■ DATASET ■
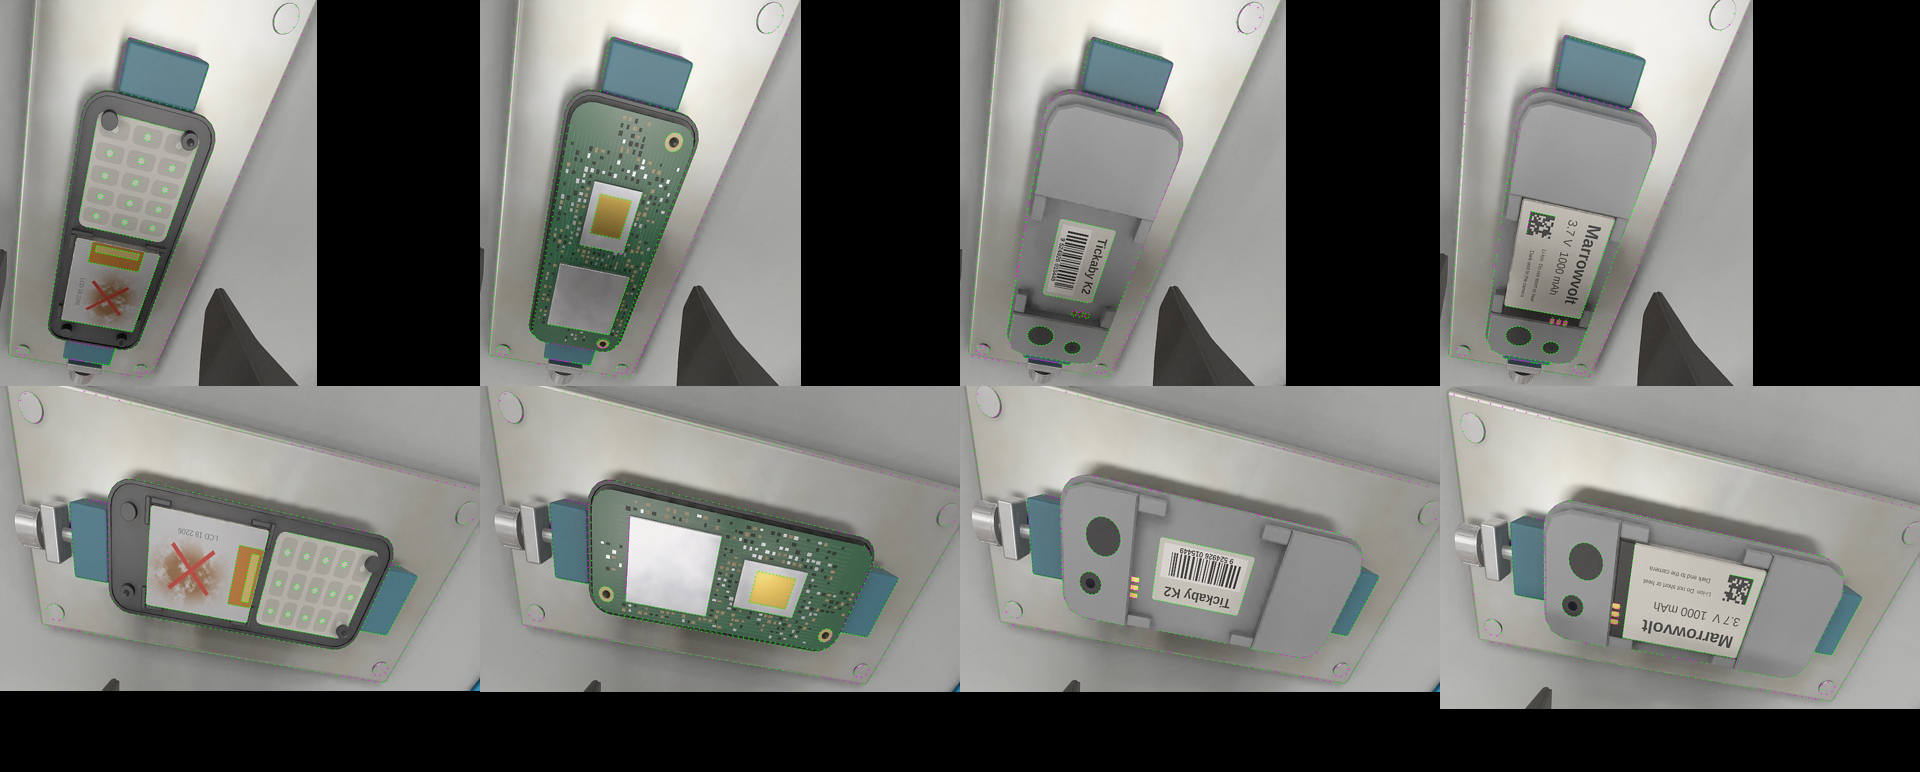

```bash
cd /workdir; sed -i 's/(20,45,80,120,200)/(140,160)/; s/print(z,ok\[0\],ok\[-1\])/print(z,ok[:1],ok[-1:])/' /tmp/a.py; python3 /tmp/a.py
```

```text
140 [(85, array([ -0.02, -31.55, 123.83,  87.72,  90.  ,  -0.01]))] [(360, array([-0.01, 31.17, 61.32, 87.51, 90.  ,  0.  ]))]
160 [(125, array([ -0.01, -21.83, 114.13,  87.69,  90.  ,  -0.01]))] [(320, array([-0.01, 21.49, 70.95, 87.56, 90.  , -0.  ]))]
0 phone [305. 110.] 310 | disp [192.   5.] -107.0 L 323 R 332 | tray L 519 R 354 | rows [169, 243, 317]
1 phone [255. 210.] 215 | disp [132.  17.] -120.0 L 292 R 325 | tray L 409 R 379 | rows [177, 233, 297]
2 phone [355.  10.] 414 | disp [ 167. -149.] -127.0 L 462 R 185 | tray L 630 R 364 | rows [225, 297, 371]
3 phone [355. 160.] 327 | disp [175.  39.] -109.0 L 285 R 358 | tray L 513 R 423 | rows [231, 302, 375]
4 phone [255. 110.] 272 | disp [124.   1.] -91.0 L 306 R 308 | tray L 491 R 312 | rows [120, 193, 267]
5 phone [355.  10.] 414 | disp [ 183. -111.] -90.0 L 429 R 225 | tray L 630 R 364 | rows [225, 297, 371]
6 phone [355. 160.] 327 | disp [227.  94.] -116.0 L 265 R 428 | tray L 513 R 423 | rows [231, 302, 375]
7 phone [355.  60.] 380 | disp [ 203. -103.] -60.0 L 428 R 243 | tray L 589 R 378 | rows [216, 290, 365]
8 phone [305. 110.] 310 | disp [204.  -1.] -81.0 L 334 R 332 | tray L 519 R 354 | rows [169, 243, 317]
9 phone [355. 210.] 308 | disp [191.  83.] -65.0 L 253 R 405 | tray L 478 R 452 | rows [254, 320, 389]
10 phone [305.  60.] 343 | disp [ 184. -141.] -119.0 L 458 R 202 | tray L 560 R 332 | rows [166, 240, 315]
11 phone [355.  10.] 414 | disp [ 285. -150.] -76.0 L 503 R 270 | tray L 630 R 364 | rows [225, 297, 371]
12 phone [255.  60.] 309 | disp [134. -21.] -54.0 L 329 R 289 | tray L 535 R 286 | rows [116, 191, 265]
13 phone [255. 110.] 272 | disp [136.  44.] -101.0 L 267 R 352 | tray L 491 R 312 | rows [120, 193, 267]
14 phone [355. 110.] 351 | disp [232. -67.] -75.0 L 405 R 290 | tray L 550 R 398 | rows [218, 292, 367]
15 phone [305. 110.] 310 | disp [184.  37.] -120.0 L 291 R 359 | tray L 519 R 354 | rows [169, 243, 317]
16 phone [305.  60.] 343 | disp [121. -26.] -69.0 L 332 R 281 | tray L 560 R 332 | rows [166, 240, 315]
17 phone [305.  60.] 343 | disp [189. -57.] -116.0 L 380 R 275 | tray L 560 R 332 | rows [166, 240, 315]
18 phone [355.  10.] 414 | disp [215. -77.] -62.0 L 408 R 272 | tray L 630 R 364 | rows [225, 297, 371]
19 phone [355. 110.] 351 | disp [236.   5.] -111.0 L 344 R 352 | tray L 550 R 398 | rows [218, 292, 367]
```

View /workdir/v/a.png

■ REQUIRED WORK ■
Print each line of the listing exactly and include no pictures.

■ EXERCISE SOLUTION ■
```bash
cd /workdir; sed -i 's/(20,45,80,120,200)/(140,160)/; s/print(z,ok\[0\],ok\[-1\])/print(z,ok[:1],ok[-1:])/' /tmp/a.py; python3 /tmp/a.py
```

```text
140 [(85, array([ -0.02, -31.55, 123.83,  87.72,  90.  ,  -0.01]))] [(360, array([-0.01, 31.17, 61.32, 87.51, 90.  ,  0.  ]))]
160 [(125, array([ -0.01, -21.83, 114.13,  87.69,  90.  ,  -0.01]))] [(320, array([-0.01, 21.49, 70.95, 87.56, 90.  , -0.  ]))]
0 phone [305. 110.] 310 | disp [192.   5.] -107.0 L 323 R 332 | tray L 519 R 354 | rows [169, 243, 317]
1 phone [255. 210.] 215 | disp [132.  17.] -120.0 L 292 R 325 | tray L 409 R 379 | rows [177, 233, 297]
2 phone [355.  10.] 414 | disp [ 167. -149.] -127.0 L 462 R 185 | tray L 630 R 364 | rows [225, 297, 371]
3 phone [355. 160.] 327 | disp [175.  39.] -109.0 L 285 R 358 | tray L 513 R 423 | rows [231, 302, 375]
4 phone [255. 110.] 272 | disp [124.   1.] -91.0 L 306 R 308 | tray L 491 R 312 | rows [120, 193, 267]
5 phone [355.  10.] 414 | disp [ 183. -111.] -90.0 L 429 R 225 | tray L 630 R 364 | rows [225, 297, 371]
6 phone [355. 160.] 327 | disp [227.  94.] -116.0 L 265 R 428 | tray L 513 R 423 | rows [231, 302, 375]
7 phone [355.  60.] 380 | disp [ 203. -103.] -60.0 L 428 R 243 | tray L 589 R 378 | rows [216, 290, 365]
8 phone [305. 110.] 310 | disp [204.  -1.] -81.0 L 334 R 332 | tray L 519 R 354 | rows [169, 243, 317]
9 phone [355. 210.] 308 | disp [191.  83.] -65.0 L 253 R 405 | tray L 478 R 452 | rows [254, 320, 389]
10 phone [305.  60.] 343 | disp [ 184. -141.] -119.0 L 458 R 202 | tray L 560 R 332 | rows [166, 240, 315]
11 phone [355.  10.] 414 | disp [ 285. -150.] -76.0 L 503 R 270 | tray L 630 R 364 | rows [225, 297, 371]
12 phone [255.  60.] 309 | disp [134. -21.] -54.0 L 329 R 289 | tray L 535 R 286 | rows [116, 191, 265]
13 phone [255. 110.] 272 | disp [136.  44.] -101.0 L 267 R 352 | tray L 491 R 312 | rows [120, 193, 267]
14 phone [355. 110.] 351 | disp [232. -67.] -75.0 L 405 R 290 | tray L 550 R 398 | rows [218, 292, 367]
15 phone [305. 110.] 310 | disp [184.  37.] -120.0 L 291 R 359 | tray L 519 R 354 | rows [169, 243, 317]
16 phone [305.  60.] 343 | disp [121. -26.] -69.0 L 332 R 281 | tray L 560 R 332 | rows [166, 240, 315]
17 phone [305.  60.] 343 | disp [189. -57.] -116.0 L 380 R 275 | tray L 560 R 332 | rows [166, 240, 315]
18 phone [355.  10.] 414 | disp [215. -77.] -62.0 L 408 R 272 | tray L 630 R 364 | rows [225, 297, 371]
19 phone [355. 110.] 351 | disp [236.   5.] -111.0 L 344 R 352 | tray L 550 R 398 | rows [218, 292, 367]
```

View /workdir/v/a.png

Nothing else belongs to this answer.